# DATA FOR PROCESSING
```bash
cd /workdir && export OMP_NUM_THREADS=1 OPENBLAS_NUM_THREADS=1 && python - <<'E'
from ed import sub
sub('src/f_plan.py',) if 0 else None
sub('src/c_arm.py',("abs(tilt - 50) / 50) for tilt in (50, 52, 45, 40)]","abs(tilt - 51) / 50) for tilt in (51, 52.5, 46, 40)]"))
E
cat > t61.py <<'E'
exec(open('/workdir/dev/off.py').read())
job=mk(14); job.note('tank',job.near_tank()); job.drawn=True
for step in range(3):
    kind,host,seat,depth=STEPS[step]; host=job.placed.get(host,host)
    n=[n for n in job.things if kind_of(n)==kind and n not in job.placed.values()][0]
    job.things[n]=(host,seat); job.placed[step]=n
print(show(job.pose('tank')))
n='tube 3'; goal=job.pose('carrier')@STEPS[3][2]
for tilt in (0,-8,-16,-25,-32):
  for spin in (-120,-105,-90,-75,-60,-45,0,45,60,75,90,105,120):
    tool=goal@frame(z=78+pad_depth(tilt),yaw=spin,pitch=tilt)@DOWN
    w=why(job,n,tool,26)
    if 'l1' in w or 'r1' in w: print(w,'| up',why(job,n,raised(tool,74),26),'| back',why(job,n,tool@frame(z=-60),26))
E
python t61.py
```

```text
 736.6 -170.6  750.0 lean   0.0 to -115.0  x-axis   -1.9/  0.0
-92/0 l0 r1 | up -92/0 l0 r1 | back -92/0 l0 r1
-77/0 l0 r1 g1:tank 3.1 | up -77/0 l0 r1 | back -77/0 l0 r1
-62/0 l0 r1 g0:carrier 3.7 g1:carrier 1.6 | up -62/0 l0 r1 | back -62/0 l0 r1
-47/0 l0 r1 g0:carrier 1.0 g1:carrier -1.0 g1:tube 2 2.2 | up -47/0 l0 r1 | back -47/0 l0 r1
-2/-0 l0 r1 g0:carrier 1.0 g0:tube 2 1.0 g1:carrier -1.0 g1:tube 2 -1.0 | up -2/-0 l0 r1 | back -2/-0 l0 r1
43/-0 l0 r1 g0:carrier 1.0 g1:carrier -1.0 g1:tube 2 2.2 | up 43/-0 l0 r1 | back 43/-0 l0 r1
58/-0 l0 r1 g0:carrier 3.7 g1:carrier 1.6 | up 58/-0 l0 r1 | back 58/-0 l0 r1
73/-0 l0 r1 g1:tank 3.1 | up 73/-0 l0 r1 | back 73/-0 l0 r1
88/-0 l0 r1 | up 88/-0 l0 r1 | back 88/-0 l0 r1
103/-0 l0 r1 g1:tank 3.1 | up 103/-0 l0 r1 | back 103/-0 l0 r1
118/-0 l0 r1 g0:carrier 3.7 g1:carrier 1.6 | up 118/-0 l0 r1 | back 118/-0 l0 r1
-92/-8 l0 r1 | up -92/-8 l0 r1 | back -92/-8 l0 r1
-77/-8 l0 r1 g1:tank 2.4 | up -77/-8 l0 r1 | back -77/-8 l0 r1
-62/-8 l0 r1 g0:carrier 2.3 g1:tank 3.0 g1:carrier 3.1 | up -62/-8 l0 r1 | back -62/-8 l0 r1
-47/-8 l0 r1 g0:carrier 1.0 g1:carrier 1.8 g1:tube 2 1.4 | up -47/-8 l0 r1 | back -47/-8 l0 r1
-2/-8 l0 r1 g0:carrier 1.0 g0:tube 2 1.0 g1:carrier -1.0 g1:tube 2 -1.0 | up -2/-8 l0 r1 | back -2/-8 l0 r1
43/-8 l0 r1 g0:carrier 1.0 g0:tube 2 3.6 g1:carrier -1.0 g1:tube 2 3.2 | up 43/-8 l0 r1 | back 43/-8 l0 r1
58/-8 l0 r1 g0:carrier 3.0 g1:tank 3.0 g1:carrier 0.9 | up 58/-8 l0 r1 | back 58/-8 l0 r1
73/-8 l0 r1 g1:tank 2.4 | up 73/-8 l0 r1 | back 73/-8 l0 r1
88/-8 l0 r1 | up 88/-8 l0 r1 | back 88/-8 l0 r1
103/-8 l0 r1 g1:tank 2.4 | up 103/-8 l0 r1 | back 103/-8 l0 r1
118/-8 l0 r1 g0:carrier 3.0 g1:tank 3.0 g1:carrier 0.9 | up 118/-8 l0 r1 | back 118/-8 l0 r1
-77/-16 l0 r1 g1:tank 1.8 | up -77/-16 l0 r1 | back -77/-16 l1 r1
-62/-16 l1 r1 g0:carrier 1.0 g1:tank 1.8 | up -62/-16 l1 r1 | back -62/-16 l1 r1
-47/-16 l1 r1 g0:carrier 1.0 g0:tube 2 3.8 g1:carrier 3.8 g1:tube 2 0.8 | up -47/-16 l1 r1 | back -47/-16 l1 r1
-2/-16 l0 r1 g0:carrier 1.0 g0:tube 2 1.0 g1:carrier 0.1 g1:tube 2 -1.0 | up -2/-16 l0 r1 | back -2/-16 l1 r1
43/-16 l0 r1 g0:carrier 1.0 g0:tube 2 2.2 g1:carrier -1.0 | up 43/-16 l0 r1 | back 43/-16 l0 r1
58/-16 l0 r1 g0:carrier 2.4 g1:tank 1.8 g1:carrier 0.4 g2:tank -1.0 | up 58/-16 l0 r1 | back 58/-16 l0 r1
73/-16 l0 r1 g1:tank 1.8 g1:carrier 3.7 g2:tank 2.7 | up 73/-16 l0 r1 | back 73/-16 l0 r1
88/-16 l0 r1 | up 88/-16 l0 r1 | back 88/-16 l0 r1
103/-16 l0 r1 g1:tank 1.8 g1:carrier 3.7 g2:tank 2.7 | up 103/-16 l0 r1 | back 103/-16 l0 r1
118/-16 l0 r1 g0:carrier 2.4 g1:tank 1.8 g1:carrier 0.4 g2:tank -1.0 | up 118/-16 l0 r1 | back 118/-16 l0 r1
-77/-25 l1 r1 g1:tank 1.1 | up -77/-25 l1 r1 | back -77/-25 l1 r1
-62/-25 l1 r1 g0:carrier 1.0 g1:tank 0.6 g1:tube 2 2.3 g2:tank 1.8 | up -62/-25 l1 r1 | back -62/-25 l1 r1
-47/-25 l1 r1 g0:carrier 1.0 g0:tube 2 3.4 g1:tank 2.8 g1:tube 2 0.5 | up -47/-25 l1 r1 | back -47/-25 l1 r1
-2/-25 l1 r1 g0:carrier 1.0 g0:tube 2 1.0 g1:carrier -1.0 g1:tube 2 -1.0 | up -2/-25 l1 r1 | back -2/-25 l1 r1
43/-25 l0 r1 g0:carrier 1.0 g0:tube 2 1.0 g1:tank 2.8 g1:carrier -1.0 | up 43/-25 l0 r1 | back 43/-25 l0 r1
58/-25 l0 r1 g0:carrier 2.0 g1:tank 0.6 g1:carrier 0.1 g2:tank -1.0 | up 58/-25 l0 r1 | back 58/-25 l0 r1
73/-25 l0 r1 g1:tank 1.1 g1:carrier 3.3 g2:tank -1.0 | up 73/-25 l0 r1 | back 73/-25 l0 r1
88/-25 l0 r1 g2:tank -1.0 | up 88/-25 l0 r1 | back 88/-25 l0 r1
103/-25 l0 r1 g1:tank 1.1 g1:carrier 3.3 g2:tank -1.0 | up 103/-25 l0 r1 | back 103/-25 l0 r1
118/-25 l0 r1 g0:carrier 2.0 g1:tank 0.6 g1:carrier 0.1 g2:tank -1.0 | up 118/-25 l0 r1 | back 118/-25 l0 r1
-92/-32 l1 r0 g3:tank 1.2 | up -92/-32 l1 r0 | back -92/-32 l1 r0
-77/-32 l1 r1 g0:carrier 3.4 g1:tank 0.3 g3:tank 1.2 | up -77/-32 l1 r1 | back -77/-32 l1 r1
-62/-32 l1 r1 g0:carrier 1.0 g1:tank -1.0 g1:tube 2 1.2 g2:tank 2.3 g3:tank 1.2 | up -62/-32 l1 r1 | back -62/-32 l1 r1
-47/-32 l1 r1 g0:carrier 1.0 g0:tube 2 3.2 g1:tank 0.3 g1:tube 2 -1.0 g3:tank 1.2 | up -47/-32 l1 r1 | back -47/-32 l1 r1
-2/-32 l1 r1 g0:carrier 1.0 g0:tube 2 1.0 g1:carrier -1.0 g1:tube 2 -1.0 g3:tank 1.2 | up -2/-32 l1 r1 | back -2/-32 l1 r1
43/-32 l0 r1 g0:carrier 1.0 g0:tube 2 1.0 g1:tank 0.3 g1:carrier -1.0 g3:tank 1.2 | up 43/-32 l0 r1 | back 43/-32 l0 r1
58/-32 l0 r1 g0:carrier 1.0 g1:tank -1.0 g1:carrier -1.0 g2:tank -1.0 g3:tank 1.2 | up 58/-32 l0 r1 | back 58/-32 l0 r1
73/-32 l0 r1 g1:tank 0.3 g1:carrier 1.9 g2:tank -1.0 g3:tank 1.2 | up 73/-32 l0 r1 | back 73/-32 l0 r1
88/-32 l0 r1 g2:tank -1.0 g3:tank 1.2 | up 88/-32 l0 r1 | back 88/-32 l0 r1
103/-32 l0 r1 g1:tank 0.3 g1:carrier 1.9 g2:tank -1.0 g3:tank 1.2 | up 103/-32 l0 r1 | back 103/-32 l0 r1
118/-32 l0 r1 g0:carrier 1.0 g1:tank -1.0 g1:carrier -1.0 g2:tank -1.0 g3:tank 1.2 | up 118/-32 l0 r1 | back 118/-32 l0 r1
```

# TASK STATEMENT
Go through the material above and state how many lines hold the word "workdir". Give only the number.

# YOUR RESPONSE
2